Though as a musician who reads off of sheet music -- is there a way to un-Guitar-Hero-ify the scrolling tabs thing? Maybe my video card is too slow or something, but following the notes is really tiring on my eyes, in addition to dealing with low refresh rate of the visuals.

Edit: d'oh, just noticed the settings to page instead. Would be nice to have more measures before it pages though (again, stone age sheet reader here -- as a musician I probably cache 1-4 measures ahead of what I need to play, when sight reading).

Edit 2: Aha, found the features once I logged in; spoke too soon. :) I think if you make the benefits of creating an account and signing in apparent you'd get even better signup... I guess I'm just missing things all over the place but it definitely would have gotten me to sign up sooner when I realized I could unlock more features.

Thanks! Glad you found the scroll type preferences. For more, check out the tutorial (annotated on Soundslice, naturally): http://www.soundslice.com/yt/8zgsQ9qgA7s/

(Edit) You might also try zooming out a wee bit so that the notes don't go by as quickly. That's helped me a lot as I've used it.

Aha! There they are -- fantastic! :)
Holy cow! I'm blown away on so many levels. This is an amazing thing.
This is great. I would suggest one thing: try to make the scroll speed independent of screen size. I can't read the notes with a fully maximized window. Edit: found the zoom, but still, I shouldn't have to.
Thanks for the feedback! Yes, coming up with the optimal initial zoom level is a tricky compromise. Still need to tweak it.
This is awesome on so many levels, being a youtube-taught guitar player, this is right up my alley.

Two suggestions: Definitely make scroll speed a setting (similar to how Rockband 'difficulty' is just them spacing things out further to make it harder) and maybe a slower example? A slower example might be friendlier to new players / more welcoming?

Edit: Also, when I signed up and checked out all the tabs... I ended up getting 'Video not available'. Not sure if that's regional settings kicking in (i.e Canada gets nothing)...

This is so awesome, great job you two! Any plans for a keyboard version in the future or will this always strictly be guitar tabs?
Thanks! I definitely plan to add sheet music as a track type. It's significantly more complicated than tabs, so it didn't make it for launch -- but I'd love to serve all my musician brothers instead of just guitarists. :-)
This is great to hear. I've been thinking of picking up the guitar to try and learn again, but for the second coming try to ditch my tabs habit.

Thanks for the awesome tool.

This is beautifully designed, huge improvement to the current tabs market available for guitarists. Congrats on a great product!

edit: I am curious about one thing -- how do you plan on handling copyright down the road?

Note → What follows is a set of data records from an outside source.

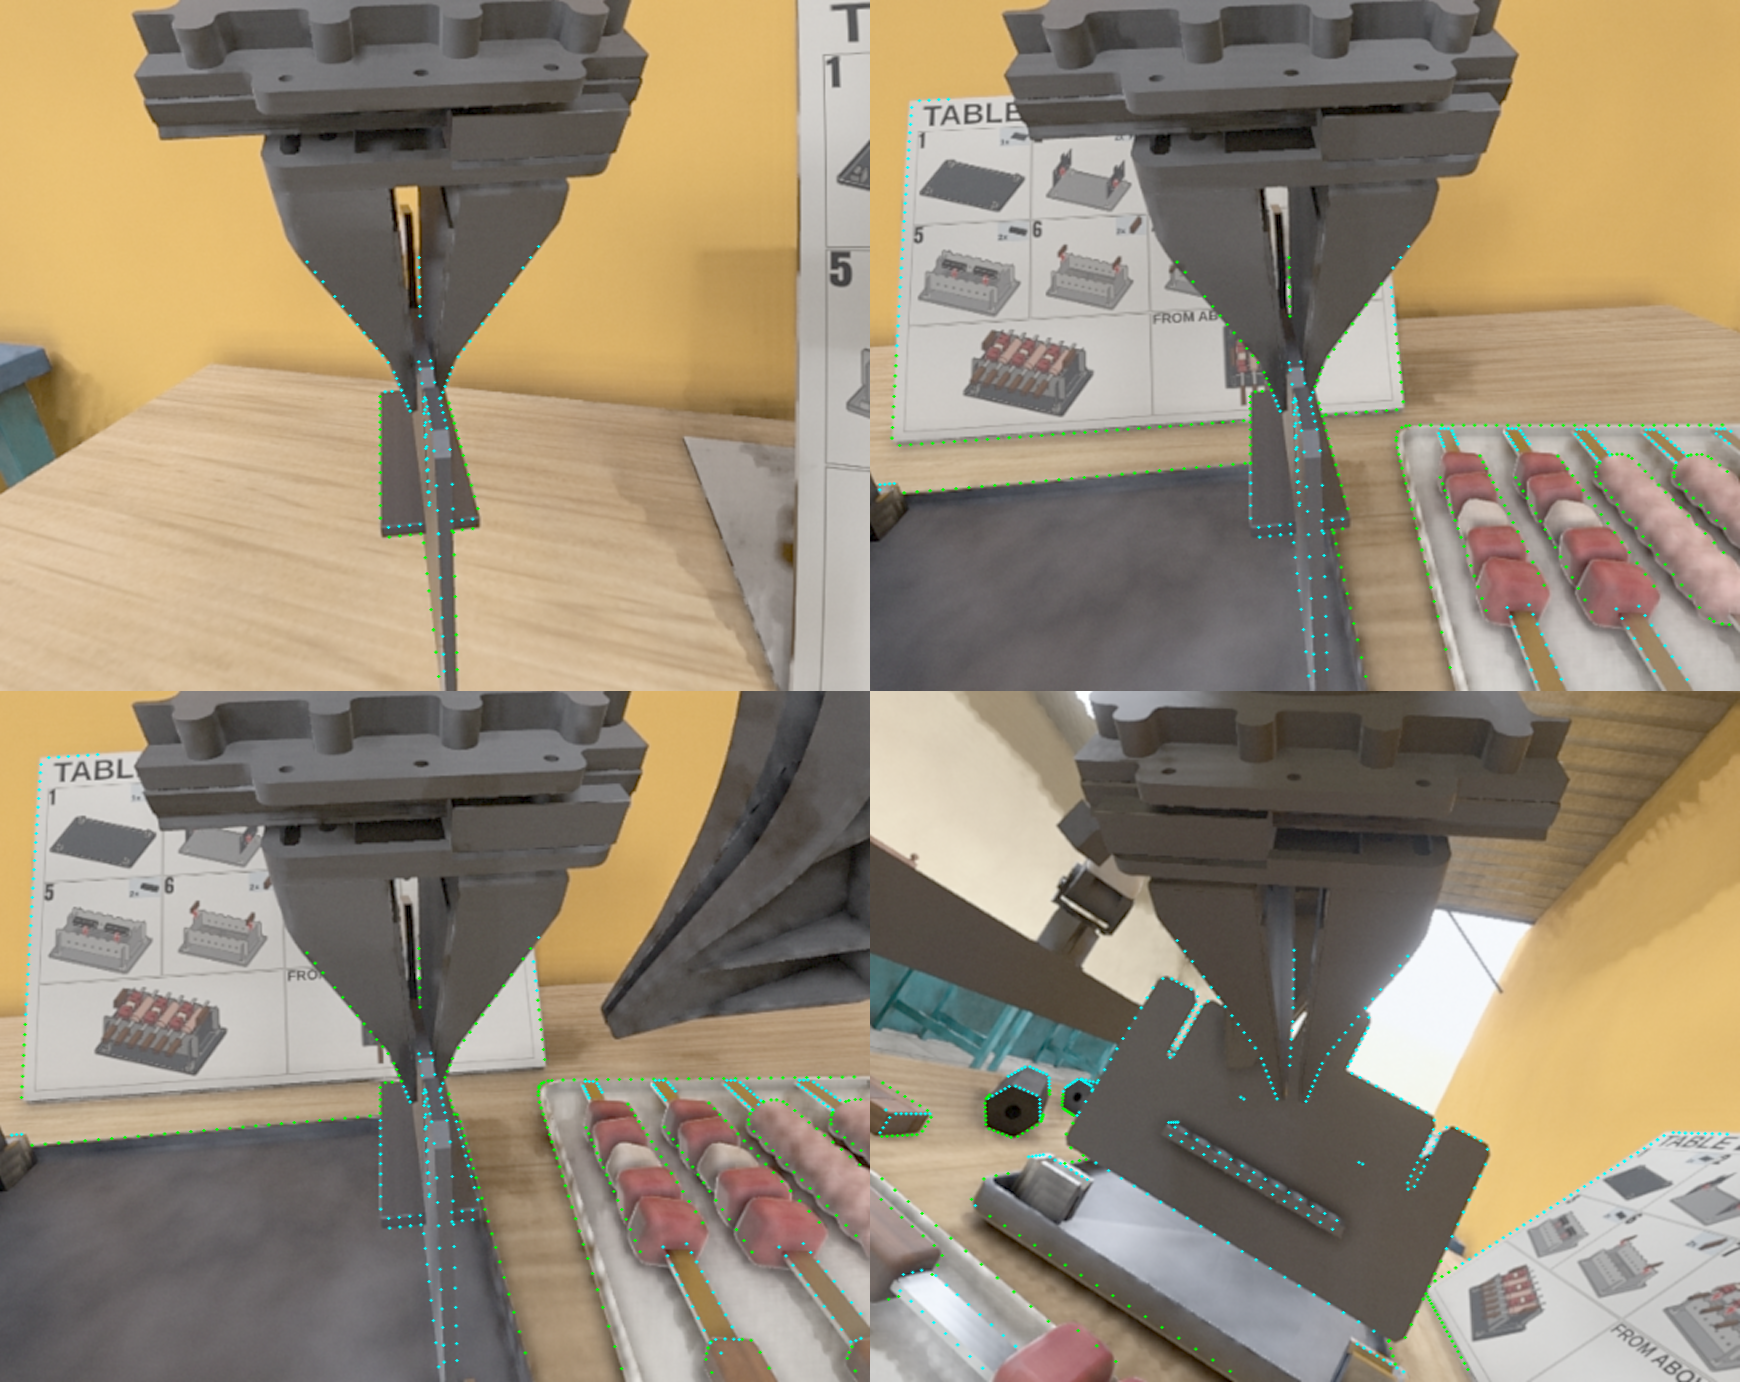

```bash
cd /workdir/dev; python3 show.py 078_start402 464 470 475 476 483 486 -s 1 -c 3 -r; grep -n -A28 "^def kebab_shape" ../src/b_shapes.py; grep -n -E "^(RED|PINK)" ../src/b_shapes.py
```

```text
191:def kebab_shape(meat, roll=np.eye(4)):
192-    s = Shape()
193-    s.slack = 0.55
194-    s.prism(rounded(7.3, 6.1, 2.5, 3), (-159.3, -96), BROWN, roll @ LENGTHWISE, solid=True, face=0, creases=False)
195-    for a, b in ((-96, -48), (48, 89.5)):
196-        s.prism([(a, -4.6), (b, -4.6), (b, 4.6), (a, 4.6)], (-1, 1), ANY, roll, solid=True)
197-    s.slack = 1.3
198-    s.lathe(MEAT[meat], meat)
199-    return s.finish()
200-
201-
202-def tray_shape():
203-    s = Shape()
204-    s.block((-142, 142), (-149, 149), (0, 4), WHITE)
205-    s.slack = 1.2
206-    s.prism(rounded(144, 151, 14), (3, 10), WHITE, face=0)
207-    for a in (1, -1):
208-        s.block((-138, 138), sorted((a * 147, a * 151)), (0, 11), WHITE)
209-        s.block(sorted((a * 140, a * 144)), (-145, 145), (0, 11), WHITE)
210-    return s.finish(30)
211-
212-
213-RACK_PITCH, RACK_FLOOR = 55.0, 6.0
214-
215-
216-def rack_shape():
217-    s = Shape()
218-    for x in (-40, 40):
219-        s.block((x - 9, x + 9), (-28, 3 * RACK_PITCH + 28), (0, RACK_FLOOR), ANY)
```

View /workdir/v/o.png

2nd edit: Feature request, if you hover over chords, it'd be cool if it showed the finger placement

Copyright: YouTube is the host and already has well-formed copyright/takedown/safe harbor policies.

The transcription/tab output itself can not be copyright - sweat of the brow.

There is the question of whether a useful user resource can be maintained if/when the host video is taken down - can the tab stand alone without the original audio?

I think so - reduced utility, of course, but legally on solid ground and still better than tabs alone.

Sweat of the brow is not currently and never has been a defense to copyright. Otherwise, copyright on books could be evaded by simply copying a book word for word.

The original composer owns the copyright on the arrangement itself. Your imperfect transcription is a separate derivative work but is still subject to the copyright of the original.

So the question remains: how do you plan on dealing with the copyright issues?

But if you can survive the copyright issues, the site itself is impressive.

I'm not the poster/site author, and we're saying the same thing. My claim is that since YouTube ultimately is responding to copyright complaints, SoundSlice is no worse than a tab-sharing site with regard to infringement. I don't see how they can be liable.
You're not saying the same thing at all. You're talking about Youtube performances, and rprasad is talking about tablature. Current tab-sharing sites are very much in a gray area at this point, and the SoundSlice founders have to deal with that somehow.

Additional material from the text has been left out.